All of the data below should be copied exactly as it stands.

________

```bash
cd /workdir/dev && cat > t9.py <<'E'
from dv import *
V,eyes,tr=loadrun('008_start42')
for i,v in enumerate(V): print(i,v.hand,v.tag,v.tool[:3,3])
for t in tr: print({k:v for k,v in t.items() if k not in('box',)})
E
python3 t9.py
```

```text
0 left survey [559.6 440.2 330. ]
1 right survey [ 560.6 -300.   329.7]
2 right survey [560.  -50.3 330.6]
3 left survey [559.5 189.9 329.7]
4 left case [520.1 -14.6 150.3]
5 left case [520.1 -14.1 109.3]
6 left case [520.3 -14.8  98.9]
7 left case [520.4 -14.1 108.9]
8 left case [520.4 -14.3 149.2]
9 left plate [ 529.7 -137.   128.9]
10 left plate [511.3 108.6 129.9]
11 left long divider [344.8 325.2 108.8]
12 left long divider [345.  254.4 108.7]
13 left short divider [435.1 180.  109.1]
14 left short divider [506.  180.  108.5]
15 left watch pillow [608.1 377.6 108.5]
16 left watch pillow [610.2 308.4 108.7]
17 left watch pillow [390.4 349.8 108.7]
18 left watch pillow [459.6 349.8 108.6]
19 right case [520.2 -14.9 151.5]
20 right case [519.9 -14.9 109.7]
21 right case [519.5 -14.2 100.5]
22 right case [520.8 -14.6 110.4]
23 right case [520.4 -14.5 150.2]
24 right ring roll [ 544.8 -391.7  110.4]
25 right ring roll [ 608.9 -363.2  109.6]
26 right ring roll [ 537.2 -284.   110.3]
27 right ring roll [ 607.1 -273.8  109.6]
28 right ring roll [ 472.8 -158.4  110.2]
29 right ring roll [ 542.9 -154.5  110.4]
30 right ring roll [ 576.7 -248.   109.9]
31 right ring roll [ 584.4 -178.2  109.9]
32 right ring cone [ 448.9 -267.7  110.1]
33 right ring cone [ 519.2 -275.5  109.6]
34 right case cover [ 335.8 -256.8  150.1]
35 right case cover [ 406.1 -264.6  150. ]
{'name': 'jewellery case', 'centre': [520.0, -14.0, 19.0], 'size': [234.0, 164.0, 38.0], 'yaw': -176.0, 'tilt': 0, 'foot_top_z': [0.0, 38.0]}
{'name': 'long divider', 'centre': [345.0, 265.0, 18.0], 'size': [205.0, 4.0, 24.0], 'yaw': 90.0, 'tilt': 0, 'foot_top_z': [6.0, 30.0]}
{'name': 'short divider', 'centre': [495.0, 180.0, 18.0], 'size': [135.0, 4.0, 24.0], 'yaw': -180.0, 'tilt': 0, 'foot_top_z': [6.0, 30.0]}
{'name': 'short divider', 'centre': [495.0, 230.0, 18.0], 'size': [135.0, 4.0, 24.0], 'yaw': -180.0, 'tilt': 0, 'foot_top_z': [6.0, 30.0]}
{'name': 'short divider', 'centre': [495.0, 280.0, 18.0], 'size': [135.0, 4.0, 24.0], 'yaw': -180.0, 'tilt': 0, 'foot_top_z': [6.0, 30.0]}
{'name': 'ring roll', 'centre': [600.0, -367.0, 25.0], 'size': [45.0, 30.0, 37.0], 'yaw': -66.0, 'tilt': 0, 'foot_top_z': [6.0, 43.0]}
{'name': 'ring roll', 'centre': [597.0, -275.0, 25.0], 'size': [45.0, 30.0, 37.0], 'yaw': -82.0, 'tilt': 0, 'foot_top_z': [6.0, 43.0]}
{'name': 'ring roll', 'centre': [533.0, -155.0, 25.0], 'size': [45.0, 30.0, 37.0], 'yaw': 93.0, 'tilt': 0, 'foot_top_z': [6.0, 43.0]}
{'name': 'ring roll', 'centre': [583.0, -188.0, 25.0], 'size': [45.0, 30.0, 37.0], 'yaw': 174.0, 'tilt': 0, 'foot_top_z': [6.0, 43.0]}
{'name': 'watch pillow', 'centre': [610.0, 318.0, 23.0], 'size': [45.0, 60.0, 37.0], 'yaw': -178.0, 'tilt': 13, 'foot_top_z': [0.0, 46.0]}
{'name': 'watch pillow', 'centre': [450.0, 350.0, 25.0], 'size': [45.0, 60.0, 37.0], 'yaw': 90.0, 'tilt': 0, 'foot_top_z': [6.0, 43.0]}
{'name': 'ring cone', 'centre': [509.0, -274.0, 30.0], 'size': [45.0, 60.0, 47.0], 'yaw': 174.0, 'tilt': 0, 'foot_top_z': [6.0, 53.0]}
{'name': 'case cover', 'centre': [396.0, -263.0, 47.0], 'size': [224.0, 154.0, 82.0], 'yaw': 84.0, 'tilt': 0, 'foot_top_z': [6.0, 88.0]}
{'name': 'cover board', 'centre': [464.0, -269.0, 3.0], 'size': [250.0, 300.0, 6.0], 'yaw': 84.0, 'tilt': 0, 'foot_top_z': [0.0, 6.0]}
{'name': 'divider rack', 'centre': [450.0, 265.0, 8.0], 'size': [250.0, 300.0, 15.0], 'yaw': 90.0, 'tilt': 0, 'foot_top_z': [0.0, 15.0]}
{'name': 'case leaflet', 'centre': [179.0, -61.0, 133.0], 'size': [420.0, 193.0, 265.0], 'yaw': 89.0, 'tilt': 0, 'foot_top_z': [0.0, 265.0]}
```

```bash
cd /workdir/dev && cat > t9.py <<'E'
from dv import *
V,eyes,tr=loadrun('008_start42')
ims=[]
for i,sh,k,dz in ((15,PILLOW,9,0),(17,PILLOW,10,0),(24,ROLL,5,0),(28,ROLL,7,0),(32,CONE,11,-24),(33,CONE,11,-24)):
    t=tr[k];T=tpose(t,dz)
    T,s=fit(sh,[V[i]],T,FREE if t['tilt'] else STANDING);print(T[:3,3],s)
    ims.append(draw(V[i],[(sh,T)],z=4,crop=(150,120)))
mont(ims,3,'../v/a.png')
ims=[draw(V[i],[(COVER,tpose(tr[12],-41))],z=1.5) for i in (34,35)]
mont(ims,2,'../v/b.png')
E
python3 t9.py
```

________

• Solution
```bash
cd /workdir/dev && cat > t9.py <<'E'
from dv import *
V,eyes,tr=loadrun('008_start42')
for i,v in enumerate(V): print(i,v.hand,v.tag,v.tool[:3,3])
for t in tr: print({k:v for k,v in t.items() if k not in('box',)})
E
python3 t9.py
```

```text
0 left survey [559.6 440.2 330. ]
1 right survey [ 560.6 -300.   329.7]
2 right survey [560.  -50.3 330.6]
3 left survey [559.5 189.9 329.7]
4 left case [520.1 -14.6 150.3]
5 left case [520.1 -14.1 109.3]
6 left case [520.3 -14.8  98.9]
7 left case [520.4 -14.1 108.9]
8 left case [520.4 -14.3 149.2]
9 left plate [ 529.7 -137.   128.9]
10 left plate [511.3 108.6 129.9]
11 left long divider [344.8 325.2 108.8]
12 left long divider [345.  254.4 108.7]
13 left short divider [435.1 180.  109.1]
14 left short divider [506.  180.  108.5]
15 left watch pillow [608.1 377.6 108.5]
16 left watch pillow [610.2 308.4 108.7]
17 left watch pillow [390.4 349.8 108.7]
18 left watch pillow [459.6 349.8 108.6]
19 right case [520.2 -14.9 151.5]
20 right case [519.9 -14.9 109.7]
21 right case [519.5 -14.2 100.5]
22 right case [520.8 -14.6 110.4]
23 right case [520.4 -14.5 150.2]
24 right ring roll [ 544.8 -391.7  110.4]
25 right ring roll [ 608.9 -363.2  109.6]
26 right ring roll [ 537.2 -284.   110.3]
27 right ring roll [ 607.1 -273.8  109.6]
28 right ring roll [ 472.8 -158.4  110.2]
29 right ring roll [ 542.9 -154.5  110.4]
30 right ring roll [ 576.7 -248.   109.9]
31 right ring roll [ 584.4 -178.2  109.9]
32 right ring cone [ 448.9 -267.7  110.1]
33 right ring cone [ 519.2 -275.5  109.6]
34 right case cover [ 335.8 -256.8  150.1]
35 right case cover [ 406.1 -264.6  150. ]
{'name': 'jewellery case', 'centre': [520.0, -14.0, 19.0], 'size': [234.0, 164.0, 38.0], 'yaw': -176.0, 'tilt': 0, 'foot_top_z': [0.0, 38.0]}
{'name': 'long divider', 'centre': [345.0, 265.0, 18.0], 'size': [205.0, 4.0, 24.0], 'yaw': 90.0, 'tilt': 0, 'foot_top_z': [6.0, 30.0]}
{'name': 'short divider', 'centre': [495.0, 180.0, 18.0], 'size': [135.0, 4.0, 24.0], 'yaw': -180.0, 'tilt': 0, 'foot_top_z': [6.0, 30.0]}
{'name': 'short divider', 'centre': [495.0, 230.0, 18.0], 'size': [135.0, 4.0, 24.0], 'yaw': -180.0, 'tilt': 0, 'foot_top_z': [6.0, 30.0]}
{'name': 'short divider', 'centre': [495.0, 280.0, 18.0], 'size': [135.0, 4.0, 24.0], 'yaw': -180.0, 'tilt': 0, 'foot_top_z': [6.0, 30.0]}
{'name': 'ring roll', 'centre': [600.0, -367.0, 25.0], 'size': [45.0, 30.0, 37.0], 'yaw': -66.0, 'tilt': 0, 'foot_top_z': [6.0, 43.0]}
{'name': 'ring roll', 'centre': [597.0, -275.0, 25.0], 'size': [45.0, 30.0, 37.0], 'yaw': -82.0, 'tilt': 0, 'foot_top_z': [6.0, 43.0]}
{'name': 'ring roll', 'centre': [533.0, -155.0, 25.0], 'size': [45.0, 30.0, 37.0], 'yaw': 93.0, 'tilt': 0, 'foot_top_z': [6.0, 43.0]}
{'name': 'ring roll', 'centre': [583.0, -188.0, 25.0], 'size': [45.0, 30.0, 37.0], 'yaw': 174.0, 'tilt': 0, 'foot_top_z': [6.0, 43.0]}
{'name': 'watch pillow', 'centre': [610.0, 318.0, 23.0], 'size': [45.0, 60.0, 37.0], 'yaw': -178.0, 'tilt': 13, 'foot_top_z': [0.0, 46.0]}
{'name': 'watch pillow', 'centre': [450.0, 350.0, 25.0], 'size': [45.0, 60.0, 37.0], 'yaw': 90.0, 'tilt': 0, 'foot_top_z': [6.0, 43.0]}
{'name': 'ring cone', 'centre': [509.0, -274.0, 30.0], 'size': [45.0, 60.0, 47.0], 'yaw': 174.0, 'tilt': 0, 'foot_top_z': [6.0, 53.0]}
{'name': 'case cover', 'centre': [396.0, -263.0, 47.0], 'size': [224.0, 154.0, 82.0], 'yaw': 84.0, 'tilt': 0, 'foot_top_z': [6.0, 88.0]}
{'name': 'cover board', 'centre': [464.0, -269.0, 3.0], 'size': [250.0, 300.0, 6.0], 'yaw': 84.0, 'tilt': 0, 'foot_top_z': [0.0, 6.0]}
{'name': 'divider rack', 'centre': [450.0, 265.0, 8.0], 'size': [250.0, 300.0, 15.0], 'yaw': 90.0, 'tilt': 0, 'foot_top_z': [0.0, 15.0]}
{'name': 'case leaflet', 'centre': [179.0, -61.0, 133.0], 'size': [420.0, 193.0, 265.0], 'yaw': 89.0, 'tilt': 0, 'foot_top_z': [0.0, 265.0]}
```

```bash
cd /workdir/dev && cat > t9.py <<'E'
from dv import *
V,eyes,tr=loadrun('008_start42')
ims=[]
for i,sh,k,dz in ((15,PILLOW,9,0),(17,PILLOW,10,0),(24,ROLL,5,0),(28,ROLL,7,0),(32,CONE,11,-24),(33,CONE,11,-24)):
    t=tr[k];T=tpose(t,dz)
    T,s=fit(sh,[V[i]],T,FREE if t['tilt'] else STANDING);print(T[:3,3],s)
    ims.append(draw(V[i],[(sh,T)],z=4,crop=(150,120)))
mont(ims,3,'../v/a.png')
ims=[draw(V[i],[(COVER,tpose(tr[12],-41))],z=1.5) for i in (34,35)]
mont(ims,2,'../v/b.png')
E
python3 t9.py
```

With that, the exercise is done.